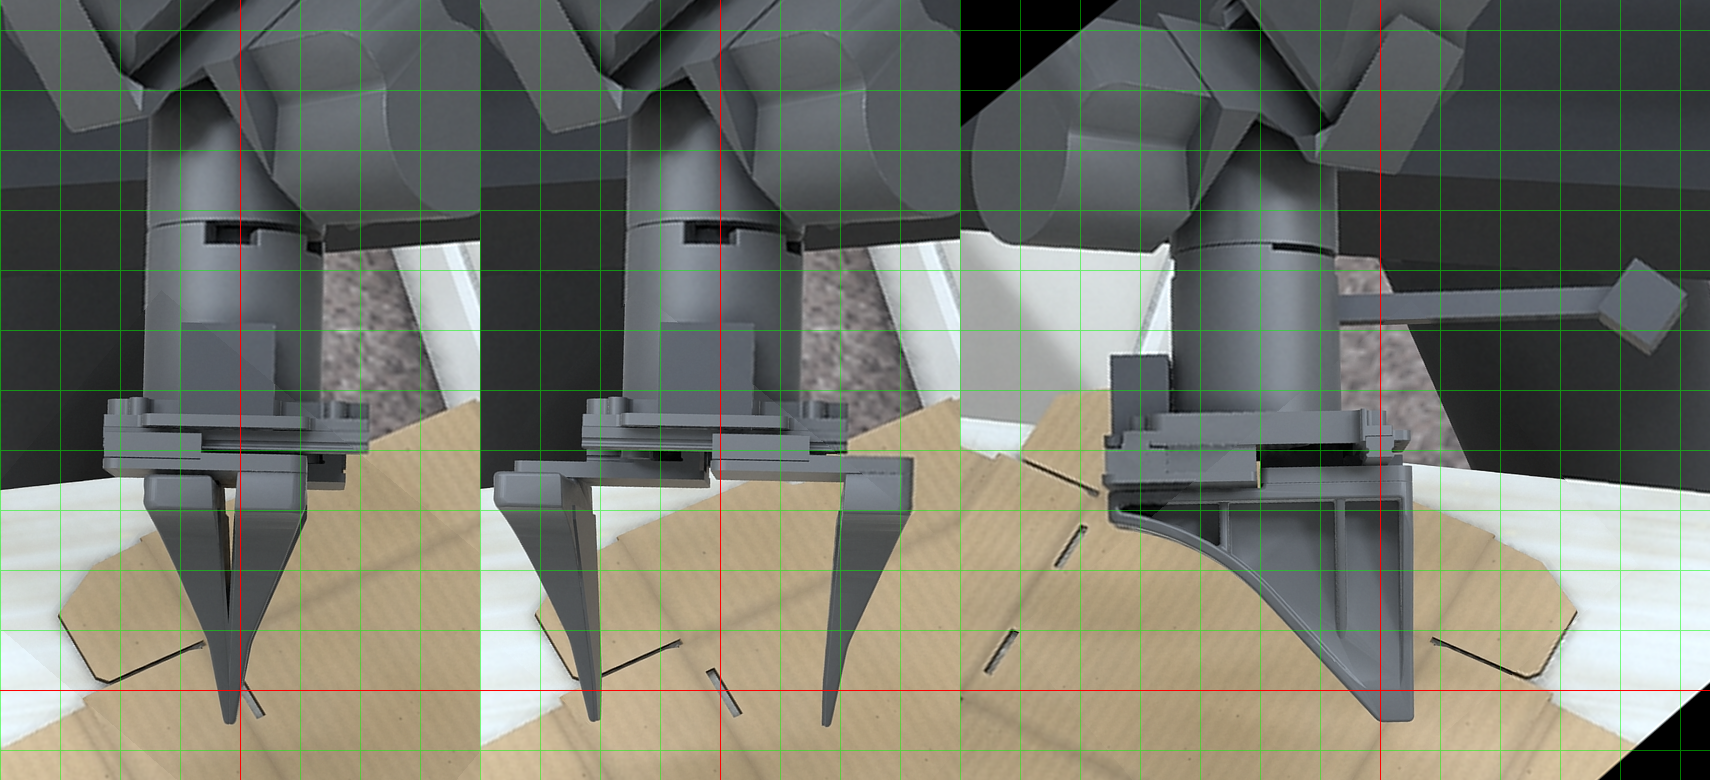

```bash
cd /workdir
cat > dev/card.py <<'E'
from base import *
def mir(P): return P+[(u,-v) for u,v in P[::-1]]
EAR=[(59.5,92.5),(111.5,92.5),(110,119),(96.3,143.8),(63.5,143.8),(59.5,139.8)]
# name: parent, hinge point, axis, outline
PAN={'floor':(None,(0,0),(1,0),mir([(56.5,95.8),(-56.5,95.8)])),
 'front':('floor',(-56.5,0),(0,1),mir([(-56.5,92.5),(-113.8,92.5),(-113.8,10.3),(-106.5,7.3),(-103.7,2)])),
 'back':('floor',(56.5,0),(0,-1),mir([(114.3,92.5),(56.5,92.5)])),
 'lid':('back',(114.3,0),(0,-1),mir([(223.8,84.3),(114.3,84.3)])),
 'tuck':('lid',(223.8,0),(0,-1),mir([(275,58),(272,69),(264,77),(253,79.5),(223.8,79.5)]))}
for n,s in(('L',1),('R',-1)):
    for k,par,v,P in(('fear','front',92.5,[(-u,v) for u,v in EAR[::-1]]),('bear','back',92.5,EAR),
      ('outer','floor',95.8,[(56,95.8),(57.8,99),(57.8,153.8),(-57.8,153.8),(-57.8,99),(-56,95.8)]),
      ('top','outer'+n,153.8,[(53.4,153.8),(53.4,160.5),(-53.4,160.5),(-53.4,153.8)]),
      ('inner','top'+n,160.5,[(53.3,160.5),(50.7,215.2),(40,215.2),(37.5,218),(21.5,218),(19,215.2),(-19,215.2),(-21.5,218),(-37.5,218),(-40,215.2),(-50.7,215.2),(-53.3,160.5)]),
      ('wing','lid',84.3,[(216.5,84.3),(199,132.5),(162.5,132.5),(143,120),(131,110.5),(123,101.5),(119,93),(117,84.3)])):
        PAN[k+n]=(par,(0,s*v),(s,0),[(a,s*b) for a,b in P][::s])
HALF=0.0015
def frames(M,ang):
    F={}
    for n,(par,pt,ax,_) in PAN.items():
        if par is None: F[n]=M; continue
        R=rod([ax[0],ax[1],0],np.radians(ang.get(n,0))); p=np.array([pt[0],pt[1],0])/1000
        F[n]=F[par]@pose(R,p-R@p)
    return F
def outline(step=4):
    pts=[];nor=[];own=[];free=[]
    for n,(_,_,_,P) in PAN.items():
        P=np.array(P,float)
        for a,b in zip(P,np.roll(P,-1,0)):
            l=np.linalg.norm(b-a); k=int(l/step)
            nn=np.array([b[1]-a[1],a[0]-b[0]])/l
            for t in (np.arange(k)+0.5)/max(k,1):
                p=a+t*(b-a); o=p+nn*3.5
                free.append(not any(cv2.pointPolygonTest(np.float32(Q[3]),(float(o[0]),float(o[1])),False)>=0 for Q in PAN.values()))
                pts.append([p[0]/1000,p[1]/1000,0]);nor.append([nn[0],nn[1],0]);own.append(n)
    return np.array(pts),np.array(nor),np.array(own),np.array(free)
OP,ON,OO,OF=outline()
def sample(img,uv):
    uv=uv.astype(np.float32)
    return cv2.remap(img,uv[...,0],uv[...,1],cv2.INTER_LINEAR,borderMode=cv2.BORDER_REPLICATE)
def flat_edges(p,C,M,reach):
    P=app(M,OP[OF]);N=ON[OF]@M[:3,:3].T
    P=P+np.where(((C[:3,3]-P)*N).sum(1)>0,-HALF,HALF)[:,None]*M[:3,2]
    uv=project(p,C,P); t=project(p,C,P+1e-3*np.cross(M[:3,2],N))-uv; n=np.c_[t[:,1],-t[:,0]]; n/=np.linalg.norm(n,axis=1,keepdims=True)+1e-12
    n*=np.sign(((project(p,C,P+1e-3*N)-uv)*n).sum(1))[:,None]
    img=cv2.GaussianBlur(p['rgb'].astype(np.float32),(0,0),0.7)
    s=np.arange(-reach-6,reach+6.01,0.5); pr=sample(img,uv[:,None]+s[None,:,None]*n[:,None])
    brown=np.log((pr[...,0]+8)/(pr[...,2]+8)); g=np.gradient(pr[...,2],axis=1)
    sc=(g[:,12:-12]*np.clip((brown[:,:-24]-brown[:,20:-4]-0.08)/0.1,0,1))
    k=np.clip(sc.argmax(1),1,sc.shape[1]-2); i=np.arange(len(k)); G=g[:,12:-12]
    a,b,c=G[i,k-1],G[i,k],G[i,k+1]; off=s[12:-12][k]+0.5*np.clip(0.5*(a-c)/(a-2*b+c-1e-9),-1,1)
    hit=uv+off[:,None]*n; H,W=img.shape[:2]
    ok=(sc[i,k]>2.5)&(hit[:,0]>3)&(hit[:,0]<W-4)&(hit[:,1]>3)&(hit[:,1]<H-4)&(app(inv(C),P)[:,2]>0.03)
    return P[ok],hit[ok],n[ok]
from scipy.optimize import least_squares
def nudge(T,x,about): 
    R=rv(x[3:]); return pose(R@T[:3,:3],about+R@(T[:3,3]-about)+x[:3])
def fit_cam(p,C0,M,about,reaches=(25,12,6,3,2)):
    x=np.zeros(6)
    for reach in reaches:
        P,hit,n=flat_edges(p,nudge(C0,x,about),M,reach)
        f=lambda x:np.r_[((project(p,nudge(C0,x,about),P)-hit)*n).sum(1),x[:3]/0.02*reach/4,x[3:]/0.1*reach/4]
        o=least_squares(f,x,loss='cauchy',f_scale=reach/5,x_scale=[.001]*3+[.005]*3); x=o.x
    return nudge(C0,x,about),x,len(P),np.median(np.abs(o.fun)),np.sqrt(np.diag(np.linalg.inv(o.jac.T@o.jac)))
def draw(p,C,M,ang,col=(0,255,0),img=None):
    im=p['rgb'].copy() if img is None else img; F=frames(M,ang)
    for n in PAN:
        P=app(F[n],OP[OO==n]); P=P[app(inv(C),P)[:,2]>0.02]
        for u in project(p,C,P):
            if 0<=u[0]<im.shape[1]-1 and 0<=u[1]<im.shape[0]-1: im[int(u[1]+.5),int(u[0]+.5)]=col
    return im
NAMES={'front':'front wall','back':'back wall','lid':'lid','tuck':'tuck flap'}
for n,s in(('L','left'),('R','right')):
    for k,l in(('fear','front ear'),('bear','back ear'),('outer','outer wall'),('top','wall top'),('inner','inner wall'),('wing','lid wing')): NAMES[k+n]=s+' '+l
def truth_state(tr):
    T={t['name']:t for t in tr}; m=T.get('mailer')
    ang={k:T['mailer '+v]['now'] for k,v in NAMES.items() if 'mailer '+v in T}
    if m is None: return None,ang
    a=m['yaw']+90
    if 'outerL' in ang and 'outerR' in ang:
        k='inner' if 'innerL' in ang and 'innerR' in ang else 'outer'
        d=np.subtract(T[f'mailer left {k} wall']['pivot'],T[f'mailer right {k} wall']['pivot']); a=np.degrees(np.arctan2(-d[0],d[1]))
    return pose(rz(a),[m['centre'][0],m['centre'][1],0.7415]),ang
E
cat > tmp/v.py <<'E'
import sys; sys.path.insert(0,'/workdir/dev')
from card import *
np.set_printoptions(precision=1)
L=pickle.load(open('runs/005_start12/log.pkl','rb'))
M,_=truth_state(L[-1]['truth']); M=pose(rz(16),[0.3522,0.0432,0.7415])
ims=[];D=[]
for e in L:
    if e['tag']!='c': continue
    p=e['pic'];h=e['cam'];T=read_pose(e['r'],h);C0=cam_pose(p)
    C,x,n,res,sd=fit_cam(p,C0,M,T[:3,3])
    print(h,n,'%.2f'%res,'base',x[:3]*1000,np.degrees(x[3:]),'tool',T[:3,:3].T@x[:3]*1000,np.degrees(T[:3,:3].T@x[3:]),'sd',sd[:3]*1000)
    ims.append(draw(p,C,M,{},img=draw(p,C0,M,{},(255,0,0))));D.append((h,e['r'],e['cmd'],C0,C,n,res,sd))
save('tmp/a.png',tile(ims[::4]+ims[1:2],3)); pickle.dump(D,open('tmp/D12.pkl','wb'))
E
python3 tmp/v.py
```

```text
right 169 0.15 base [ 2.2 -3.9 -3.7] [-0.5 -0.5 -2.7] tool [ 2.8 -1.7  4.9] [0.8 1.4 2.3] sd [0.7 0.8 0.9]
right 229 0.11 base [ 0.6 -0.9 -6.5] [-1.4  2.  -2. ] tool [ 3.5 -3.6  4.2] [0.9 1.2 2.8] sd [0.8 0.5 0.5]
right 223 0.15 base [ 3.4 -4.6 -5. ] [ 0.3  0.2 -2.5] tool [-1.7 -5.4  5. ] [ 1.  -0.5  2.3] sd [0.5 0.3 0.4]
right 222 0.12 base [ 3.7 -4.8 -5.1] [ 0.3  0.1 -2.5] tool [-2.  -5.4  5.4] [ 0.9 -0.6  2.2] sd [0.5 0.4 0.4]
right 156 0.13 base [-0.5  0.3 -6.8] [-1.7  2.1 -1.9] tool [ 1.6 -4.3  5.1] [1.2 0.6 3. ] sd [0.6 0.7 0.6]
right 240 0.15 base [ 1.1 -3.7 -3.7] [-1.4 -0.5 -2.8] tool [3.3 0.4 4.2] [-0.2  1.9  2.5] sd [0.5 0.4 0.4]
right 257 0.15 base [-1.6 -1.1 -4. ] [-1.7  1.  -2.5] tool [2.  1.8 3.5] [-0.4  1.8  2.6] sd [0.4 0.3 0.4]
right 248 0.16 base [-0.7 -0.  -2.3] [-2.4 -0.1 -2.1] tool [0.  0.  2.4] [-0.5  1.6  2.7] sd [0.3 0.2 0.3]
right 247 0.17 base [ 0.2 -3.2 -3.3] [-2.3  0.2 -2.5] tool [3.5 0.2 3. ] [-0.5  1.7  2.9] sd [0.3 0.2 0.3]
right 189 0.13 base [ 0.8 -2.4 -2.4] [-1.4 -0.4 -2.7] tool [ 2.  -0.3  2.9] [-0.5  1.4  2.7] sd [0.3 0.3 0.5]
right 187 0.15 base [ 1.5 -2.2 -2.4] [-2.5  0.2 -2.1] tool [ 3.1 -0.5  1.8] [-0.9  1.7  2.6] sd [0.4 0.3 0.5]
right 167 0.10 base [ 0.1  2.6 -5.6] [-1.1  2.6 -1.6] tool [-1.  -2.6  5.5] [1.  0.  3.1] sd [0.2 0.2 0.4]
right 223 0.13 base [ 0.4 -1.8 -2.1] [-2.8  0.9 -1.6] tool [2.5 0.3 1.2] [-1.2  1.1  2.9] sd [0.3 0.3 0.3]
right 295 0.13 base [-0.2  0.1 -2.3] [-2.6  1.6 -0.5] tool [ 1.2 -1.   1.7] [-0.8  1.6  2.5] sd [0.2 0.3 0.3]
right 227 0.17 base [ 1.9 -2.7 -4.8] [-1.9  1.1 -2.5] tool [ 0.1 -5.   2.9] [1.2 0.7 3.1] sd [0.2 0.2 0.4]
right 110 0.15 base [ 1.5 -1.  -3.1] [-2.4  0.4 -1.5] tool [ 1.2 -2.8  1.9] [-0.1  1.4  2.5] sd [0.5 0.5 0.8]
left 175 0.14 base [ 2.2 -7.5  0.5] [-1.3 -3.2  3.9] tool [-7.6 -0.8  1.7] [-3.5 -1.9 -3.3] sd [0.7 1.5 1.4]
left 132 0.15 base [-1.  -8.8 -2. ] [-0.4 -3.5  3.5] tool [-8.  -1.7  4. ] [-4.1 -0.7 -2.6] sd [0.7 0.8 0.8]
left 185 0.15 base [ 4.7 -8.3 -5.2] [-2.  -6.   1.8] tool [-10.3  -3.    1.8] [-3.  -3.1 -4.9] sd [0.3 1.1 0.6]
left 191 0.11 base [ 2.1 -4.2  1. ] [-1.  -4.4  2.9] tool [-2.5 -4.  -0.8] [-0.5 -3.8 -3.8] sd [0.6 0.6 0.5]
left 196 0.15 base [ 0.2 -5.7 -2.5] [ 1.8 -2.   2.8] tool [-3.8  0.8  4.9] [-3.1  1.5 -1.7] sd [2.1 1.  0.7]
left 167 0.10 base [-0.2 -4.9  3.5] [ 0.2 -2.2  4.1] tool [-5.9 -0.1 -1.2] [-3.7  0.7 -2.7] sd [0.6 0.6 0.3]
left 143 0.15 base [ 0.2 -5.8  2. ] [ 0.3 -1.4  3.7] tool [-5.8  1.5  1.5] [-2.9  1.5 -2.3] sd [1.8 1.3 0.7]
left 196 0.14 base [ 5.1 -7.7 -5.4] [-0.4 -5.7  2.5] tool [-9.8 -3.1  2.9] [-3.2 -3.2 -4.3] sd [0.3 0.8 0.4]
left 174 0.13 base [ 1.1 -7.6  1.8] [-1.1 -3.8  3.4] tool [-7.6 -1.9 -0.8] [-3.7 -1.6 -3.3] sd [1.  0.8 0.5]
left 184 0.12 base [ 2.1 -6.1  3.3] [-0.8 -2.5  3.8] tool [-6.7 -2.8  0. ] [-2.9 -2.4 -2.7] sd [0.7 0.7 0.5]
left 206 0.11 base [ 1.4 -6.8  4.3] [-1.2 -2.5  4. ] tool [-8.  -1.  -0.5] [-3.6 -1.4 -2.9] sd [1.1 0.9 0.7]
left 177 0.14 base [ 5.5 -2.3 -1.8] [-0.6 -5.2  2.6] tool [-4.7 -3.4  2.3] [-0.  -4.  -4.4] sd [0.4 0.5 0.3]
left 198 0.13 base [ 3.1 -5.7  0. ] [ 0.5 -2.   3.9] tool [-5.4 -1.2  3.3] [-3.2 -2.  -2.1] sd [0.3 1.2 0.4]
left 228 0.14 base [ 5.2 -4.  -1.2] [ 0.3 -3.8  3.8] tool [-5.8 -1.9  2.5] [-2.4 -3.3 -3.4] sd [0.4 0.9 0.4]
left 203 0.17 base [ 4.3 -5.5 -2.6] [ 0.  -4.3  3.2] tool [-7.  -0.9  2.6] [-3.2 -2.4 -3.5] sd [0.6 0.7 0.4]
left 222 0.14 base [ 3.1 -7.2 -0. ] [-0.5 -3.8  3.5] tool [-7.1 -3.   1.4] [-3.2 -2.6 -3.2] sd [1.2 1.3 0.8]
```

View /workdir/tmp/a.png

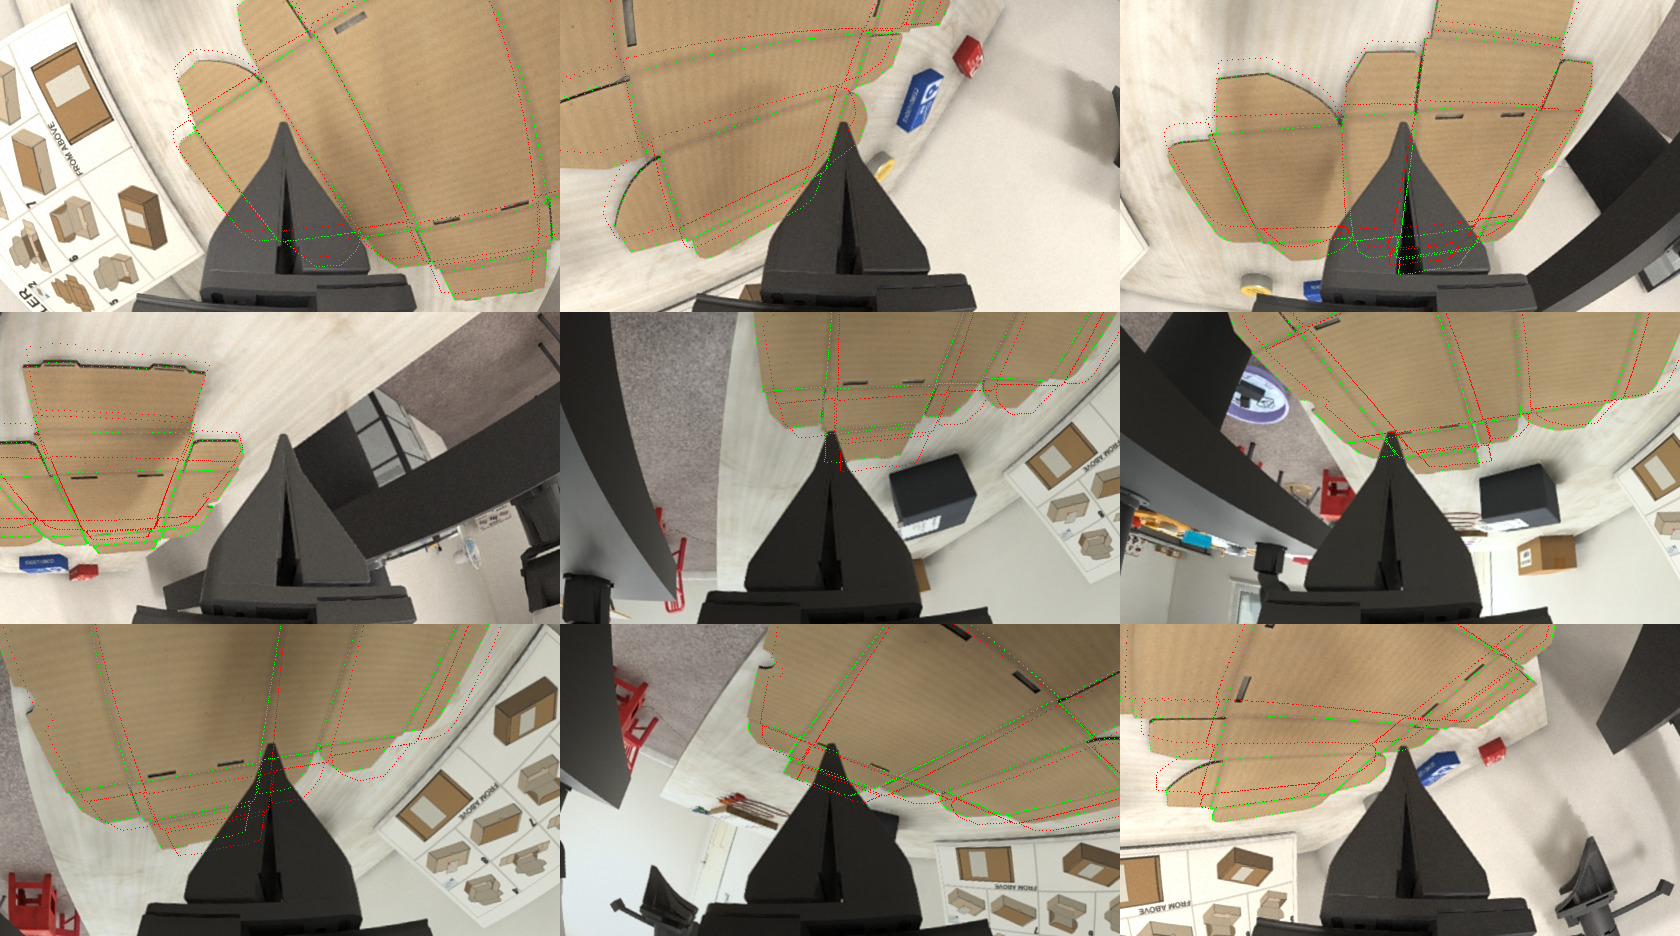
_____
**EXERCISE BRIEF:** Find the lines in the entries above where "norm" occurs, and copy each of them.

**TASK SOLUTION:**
            l=np.linalg.norm(b-a); k=int(l/step)
    uv=project(p,C,P); t=project(p,C,P+1e-3*np.cross(M[:3,2],N))-uv; n=np.c_[t[:,1],-t[:,0]]; n/=np.linalg.norm(n,axis=1,keepdims=True)+1e-12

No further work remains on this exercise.